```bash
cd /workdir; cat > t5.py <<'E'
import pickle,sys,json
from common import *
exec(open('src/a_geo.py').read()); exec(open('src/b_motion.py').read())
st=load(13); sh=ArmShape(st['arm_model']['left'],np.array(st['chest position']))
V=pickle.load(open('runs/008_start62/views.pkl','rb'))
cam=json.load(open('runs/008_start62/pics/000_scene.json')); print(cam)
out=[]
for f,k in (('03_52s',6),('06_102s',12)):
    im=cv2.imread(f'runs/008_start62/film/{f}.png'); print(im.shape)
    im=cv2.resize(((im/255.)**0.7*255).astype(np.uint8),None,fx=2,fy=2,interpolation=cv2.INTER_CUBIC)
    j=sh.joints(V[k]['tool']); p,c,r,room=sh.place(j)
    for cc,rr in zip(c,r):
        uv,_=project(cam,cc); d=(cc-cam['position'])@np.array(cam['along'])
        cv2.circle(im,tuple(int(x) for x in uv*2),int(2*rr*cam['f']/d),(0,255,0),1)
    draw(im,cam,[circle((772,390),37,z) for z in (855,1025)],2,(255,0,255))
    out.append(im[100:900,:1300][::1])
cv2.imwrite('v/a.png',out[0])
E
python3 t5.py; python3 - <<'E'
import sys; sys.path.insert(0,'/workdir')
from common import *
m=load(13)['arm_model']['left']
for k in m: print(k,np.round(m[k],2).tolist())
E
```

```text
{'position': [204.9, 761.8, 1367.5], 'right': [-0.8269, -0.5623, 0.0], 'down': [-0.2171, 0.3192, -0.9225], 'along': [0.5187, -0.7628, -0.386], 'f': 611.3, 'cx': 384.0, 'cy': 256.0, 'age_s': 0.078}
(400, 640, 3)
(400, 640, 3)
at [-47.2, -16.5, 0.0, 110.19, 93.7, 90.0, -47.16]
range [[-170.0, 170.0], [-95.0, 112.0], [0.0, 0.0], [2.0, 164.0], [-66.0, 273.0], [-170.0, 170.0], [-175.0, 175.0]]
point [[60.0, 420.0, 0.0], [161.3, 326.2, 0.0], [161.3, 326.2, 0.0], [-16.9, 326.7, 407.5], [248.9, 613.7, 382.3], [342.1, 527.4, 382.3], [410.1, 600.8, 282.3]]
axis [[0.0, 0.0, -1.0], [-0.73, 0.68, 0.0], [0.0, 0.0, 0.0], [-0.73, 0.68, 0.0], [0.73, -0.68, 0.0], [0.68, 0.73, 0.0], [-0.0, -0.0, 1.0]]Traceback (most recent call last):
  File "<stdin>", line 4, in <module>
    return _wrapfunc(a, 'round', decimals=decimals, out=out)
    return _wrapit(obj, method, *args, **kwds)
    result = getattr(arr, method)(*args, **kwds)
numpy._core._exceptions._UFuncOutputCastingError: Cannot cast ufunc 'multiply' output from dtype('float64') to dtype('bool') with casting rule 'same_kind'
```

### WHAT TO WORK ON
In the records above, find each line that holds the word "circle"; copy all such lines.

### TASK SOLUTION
        cv2.circle(im,tuple(int(x) for x in uv*2),int(2*rr*cam['f']/d),(0,255,0),1)
    draw(im,cam,[circle((772,390),37,z) for z in (855,1025)],2,(255,0,255))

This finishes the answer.